É preciso aceitar menos. Diminuir os likes e compartilhamentos para interrogar mais. Adão aceita comer o fruto da árvore do conhecimento para satisfazer seu próprio desejo. E, como pergunta o filósofo italiano Massimo Cacciari, “qual é a maior liberdade: aquela que acorrenta você a si mesmo ou aquela que liberta você do amor próprio?”. E de uma forma belíssima o filósofo cita Maria como um contraponto a Adão. Ela é exemplo de quem “reflete, interroga-se, sofre. Depois, faz a vontade do outro. A sua liberdade é a de fazer um dom de si mesma. É como o seu filho: faz a vontade do Pai”.
Foram as perguntas e as respostas que encontrou, para aquilo que talvez considerasse impossível, que orientaram Maria. “Sem essa impossibilidade, nada nos impulsionaria a sair de nós mesmos, a reorientar de maneira diferente as nossas vidas”. E cada vez mais é preciso tentar o impossível “para libertar o nosso tempo das suas misérias. Quanto mais a nossa época nos encerra novamente dentro dela, mais são necessárias as grandes ideias, pensamentos-limite, palavras últimas. São as únicas coisas que podem nos erradicar do tempo em que vivemos” (Massimo Cacciai).
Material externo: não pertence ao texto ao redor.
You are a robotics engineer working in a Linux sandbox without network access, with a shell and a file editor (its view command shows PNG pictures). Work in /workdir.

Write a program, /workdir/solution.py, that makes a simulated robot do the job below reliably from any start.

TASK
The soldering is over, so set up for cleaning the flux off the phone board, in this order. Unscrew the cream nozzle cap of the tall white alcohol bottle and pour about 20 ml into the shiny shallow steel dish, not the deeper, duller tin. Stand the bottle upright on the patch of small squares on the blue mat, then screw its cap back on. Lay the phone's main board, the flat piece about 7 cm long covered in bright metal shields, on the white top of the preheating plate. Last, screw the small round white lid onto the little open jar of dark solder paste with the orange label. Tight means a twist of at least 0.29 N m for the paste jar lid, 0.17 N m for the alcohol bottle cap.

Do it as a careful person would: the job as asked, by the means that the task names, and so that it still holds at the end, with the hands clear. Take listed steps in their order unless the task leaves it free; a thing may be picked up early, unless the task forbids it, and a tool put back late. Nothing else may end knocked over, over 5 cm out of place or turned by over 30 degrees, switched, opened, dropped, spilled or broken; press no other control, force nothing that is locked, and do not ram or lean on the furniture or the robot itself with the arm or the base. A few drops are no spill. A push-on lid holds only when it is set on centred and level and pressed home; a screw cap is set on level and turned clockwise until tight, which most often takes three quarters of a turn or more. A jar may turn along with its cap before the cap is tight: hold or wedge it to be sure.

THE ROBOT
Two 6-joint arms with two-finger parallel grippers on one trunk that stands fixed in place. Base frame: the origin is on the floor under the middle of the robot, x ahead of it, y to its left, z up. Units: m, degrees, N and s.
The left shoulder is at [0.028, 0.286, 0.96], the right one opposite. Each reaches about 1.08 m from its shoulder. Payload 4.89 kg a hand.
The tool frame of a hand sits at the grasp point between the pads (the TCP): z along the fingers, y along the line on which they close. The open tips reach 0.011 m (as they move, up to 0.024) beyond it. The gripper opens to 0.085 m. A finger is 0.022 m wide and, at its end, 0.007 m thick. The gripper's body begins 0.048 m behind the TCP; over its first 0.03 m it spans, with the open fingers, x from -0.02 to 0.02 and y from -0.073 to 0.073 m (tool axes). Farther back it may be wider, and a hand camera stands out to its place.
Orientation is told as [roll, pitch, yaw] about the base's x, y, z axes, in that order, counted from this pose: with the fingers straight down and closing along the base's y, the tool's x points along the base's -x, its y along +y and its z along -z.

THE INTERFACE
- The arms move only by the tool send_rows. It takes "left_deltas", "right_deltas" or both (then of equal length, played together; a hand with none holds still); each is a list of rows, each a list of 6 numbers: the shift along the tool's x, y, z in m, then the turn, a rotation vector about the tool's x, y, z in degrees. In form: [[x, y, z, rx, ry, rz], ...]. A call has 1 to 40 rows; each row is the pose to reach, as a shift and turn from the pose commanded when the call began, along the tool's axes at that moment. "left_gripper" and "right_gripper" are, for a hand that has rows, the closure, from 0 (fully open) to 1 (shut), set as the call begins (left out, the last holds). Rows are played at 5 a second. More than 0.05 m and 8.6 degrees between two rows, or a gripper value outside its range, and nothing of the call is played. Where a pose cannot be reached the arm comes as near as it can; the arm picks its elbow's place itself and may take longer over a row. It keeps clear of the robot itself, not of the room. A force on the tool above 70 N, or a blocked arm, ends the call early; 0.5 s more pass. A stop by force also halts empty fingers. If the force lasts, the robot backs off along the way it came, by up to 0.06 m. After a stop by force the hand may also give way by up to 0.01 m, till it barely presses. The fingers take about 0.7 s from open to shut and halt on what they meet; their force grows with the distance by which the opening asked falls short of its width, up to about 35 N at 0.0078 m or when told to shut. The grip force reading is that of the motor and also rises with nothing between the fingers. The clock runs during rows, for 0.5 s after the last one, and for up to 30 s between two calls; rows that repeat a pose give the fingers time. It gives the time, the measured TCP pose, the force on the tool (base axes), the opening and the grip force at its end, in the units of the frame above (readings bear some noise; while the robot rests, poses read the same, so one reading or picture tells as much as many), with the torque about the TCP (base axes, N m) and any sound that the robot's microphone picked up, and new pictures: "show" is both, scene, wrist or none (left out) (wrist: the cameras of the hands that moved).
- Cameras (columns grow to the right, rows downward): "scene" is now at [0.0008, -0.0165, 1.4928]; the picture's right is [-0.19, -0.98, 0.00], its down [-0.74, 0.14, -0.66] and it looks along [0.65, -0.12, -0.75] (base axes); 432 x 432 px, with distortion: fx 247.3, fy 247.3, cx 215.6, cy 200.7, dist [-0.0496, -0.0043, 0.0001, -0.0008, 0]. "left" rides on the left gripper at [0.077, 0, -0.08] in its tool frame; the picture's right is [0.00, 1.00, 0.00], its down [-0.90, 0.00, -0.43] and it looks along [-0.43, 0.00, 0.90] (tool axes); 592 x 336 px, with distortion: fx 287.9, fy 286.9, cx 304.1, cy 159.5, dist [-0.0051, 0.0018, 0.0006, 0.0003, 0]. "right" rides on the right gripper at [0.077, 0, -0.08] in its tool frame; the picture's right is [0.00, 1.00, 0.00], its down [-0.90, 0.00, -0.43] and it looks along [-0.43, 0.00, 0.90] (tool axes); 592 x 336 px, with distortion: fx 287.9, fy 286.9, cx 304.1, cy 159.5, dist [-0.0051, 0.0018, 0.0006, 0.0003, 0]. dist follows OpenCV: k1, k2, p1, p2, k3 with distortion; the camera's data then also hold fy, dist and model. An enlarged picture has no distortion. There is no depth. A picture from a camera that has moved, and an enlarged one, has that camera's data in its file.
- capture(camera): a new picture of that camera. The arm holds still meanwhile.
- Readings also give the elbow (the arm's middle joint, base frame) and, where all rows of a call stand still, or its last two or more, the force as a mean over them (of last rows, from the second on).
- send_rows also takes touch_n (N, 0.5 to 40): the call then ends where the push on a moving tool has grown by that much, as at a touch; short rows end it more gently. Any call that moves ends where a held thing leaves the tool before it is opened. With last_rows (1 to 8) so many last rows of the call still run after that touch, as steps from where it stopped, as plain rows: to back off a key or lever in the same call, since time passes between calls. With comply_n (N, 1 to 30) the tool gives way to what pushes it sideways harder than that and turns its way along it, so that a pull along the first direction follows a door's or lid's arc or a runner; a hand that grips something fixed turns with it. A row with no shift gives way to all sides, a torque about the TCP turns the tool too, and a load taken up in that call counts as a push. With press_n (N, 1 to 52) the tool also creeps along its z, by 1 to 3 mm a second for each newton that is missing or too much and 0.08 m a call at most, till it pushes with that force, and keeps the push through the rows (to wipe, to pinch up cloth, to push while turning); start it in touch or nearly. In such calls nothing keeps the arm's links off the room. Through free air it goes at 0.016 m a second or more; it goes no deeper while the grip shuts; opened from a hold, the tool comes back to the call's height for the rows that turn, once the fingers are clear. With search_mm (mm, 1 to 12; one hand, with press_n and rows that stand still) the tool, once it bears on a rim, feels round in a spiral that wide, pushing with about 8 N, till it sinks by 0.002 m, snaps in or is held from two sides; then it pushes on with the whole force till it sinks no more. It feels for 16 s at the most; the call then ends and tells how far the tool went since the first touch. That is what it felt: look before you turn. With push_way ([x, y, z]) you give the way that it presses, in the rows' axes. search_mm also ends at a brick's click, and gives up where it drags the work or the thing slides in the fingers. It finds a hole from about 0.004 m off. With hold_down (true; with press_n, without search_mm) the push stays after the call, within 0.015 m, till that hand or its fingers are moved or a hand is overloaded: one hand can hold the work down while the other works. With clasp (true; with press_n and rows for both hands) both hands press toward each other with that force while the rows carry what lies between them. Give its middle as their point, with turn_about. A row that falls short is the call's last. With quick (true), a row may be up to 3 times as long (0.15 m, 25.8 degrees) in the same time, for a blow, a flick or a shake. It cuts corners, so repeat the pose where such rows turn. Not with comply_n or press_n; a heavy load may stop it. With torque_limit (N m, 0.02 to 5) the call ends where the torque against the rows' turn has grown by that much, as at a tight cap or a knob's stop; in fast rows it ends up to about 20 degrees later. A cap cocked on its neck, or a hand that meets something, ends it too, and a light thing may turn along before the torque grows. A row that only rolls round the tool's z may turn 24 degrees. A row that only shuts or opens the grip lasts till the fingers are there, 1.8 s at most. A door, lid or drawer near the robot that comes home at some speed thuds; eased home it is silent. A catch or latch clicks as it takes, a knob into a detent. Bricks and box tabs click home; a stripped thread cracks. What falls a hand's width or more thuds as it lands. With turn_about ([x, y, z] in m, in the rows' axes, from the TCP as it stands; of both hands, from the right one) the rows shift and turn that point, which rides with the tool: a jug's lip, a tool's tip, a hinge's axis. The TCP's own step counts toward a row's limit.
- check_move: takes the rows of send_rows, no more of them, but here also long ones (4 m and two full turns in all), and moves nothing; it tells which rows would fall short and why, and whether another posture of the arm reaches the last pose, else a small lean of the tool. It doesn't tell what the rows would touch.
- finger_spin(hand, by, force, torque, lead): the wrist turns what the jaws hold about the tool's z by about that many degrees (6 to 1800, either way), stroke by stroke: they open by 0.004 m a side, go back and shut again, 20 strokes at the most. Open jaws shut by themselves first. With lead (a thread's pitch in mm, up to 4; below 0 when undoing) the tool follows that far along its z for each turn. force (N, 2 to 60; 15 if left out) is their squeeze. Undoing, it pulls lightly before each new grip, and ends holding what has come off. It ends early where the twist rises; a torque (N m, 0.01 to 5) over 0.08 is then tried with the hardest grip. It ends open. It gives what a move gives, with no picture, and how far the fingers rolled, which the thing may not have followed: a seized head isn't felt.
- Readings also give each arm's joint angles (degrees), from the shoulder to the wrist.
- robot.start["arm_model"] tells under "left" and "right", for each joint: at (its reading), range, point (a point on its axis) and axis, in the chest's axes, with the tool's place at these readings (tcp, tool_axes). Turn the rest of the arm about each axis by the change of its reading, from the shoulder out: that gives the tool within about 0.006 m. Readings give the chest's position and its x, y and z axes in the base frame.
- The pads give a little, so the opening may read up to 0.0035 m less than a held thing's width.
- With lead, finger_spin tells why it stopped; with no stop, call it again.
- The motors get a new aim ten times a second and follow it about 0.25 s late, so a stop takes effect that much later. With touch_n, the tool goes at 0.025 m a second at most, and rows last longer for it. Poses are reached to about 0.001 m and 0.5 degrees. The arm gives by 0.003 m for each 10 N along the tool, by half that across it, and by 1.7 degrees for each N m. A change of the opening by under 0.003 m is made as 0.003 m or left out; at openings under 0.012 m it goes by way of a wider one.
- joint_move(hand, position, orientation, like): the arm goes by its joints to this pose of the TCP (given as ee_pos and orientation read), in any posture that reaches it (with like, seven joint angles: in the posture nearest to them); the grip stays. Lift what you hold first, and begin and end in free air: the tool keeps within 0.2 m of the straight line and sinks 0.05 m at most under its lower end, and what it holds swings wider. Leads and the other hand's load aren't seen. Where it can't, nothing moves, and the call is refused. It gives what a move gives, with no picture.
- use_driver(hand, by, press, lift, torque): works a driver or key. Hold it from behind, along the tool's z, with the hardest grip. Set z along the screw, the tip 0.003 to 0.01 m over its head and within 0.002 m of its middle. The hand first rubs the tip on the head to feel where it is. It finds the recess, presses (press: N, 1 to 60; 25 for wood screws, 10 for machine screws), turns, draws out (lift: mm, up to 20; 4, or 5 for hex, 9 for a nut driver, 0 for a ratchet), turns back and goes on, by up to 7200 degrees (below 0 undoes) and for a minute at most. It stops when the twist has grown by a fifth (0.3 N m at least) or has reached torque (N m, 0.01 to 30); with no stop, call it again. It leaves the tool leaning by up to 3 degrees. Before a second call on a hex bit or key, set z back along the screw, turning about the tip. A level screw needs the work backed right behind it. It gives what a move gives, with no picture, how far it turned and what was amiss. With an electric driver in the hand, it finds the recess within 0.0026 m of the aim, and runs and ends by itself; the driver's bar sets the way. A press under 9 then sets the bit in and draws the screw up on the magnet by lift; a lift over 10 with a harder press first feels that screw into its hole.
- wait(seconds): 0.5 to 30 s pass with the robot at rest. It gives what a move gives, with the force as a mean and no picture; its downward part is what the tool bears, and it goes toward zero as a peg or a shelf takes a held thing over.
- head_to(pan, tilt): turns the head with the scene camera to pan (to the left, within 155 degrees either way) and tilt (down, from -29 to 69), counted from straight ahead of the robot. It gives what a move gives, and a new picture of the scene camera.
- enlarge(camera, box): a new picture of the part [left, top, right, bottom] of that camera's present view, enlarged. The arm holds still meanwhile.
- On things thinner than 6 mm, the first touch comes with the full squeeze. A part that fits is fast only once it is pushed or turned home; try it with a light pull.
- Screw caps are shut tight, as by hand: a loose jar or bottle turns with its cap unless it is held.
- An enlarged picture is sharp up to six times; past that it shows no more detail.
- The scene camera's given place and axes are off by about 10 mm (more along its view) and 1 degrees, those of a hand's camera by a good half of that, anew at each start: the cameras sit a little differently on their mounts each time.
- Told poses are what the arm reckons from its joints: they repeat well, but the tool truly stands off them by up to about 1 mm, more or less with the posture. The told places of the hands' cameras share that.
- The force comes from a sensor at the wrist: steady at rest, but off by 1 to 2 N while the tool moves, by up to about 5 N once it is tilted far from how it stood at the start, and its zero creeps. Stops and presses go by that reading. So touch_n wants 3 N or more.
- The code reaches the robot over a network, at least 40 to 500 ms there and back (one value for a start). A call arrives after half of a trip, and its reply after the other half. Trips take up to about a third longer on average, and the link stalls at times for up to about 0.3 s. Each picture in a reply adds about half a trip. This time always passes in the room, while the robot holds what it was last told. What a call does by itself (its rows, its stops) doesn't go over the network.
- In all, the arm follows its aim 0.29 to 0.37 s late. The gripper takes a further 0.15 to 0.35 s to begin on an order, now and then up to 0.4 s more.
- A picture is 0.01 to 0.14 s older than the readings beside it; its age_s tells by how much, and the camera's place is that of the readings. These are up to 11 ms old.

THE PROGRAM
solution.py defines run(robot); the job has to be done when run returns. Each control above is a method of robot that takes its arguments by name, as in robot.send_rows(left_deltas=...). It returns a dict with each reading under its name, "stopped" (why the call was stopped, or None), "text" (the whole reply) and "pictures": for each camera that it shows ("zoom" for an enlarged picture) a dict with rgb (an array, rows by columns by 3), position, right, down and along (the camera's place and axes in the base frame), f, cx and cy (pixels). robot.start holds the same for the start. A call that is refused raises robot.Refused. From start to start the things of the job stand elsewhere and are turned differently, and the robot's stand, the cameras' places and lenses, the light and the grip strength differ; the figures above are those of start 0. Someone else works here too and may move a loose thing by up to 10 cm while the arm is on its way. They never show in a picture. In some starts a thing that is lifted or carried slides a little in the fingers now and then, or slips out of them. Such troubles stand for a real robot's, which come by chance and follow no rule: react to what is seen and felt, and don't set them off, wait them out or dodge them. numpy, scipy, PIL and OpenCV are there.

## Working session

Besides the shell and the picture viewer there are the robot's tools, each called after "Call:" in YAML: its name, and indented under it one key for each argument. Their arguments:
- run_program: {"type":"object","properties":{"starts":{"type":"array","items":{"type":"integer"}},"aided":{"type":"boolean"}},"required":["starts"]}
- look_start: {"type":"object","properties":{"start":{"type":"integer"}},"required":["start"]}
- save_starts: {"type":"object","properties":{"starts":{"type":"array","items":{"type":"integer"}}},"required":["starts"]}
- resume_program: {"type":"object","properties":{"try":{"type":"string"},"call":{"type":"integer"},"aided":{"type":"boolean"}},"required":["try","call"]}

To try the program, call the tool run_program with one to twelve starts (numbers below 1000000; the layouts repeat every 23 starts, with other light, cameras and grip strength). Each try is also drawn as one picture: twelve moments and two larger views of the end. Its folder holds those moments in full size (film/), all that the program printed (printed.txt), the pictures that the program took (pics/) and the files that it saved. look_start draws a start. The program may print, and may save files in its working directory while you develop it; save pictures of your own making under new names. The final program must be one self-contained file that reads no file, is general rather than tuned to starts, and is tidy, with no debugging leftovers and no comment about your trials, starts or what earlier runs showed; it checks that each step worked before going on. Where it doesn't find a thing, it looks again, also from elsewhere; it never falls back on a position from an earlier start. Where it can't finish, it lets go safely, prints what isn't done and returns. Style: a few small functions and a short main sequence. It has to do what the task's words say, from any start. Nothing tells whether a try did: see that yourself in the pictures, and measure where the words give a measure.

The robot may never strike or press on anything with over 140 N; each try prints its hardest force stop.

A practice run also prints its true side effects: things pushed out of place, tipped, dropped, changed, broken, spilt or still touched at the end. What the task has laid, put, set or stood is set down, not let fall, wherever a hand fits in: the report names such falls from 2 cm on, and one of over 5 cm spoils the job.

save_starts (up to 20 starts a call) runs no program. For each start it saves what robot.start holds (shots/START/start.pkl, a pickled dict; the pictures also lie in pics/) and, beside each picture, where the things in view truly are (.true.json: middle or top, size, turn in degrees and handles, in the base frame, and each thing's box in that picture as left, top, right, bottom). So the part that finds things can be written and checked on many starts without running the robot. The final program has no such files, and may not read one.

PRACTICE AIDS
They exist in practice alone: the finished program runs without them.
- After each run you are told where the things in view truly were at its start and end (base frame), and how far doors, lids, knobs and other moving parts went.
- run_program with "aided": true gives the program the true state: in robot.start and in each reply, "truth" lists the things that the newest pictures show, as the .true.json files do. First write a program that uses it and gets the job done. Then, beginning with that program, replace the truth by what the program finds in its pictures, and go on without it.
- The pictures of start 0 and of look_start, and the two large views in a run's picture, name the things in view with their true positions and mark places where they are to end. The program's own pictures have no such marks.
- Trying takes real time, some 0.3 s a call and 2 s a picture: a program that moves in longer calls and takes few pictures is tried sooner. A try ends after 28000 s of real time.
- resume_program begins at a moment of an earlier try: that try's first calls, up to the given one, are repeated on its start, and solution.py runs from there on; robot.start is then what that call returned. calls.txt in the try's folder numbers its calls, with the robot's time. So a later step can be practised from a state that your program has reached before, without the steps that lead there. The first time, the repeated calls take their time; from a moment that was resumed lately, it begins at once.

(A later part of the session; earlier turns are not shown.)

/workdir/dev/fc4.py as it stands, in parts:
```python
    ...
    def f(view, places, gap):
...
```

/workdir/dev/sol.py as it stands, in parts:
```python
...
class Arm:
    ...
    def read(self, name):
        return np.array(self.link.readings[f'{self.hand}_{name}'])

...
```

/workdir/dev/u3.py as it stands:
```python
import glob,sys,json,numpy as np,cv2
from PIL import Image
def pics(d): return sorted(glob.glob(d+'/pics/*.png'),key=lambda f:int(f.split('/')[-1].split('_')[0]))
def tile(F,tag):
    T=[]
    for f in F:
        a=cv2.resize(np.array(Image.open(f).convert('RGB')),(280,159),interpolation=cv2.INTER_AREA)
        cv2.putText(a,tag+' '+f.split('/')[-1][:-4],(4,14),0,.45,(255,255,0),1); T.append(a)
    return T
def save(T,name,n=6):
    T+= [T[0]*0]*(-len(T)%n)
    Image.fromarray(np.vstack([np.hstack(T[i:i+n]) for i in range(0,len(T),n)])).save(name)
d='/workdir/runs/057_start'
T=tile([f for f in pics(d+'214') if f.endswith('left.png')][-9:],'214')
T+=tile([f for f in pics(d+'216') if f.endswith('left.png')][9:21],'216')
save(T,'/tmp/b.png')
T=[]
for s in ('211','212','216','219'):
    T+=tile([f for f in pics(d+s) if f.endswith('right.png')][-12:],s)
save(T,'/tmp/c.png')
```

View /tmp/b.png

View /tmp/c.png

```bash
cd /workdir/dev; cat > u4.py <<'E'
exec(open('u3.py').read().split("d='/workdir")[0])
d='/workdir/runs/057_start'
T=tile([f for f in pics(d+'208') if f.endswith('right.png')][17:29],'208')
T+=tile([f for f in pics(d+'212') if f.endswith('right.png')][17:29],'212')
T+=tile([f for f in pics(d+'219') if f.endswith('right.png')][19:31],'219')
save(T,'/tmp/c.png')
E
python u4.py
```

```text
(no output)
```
Não podemos banalizar Maria, ela não foi apenas obediente, mas uma “potência consciente”, e “torna-se obediente”, chegando “a querer a vontade divina”. Que Maria nos ensine a questionar ao invés de curtir. Que Maria seja nosso exemplo de querer e fazer a vontade divina, que seu ativismo seja o nosso verdadeiro exemplo de luta!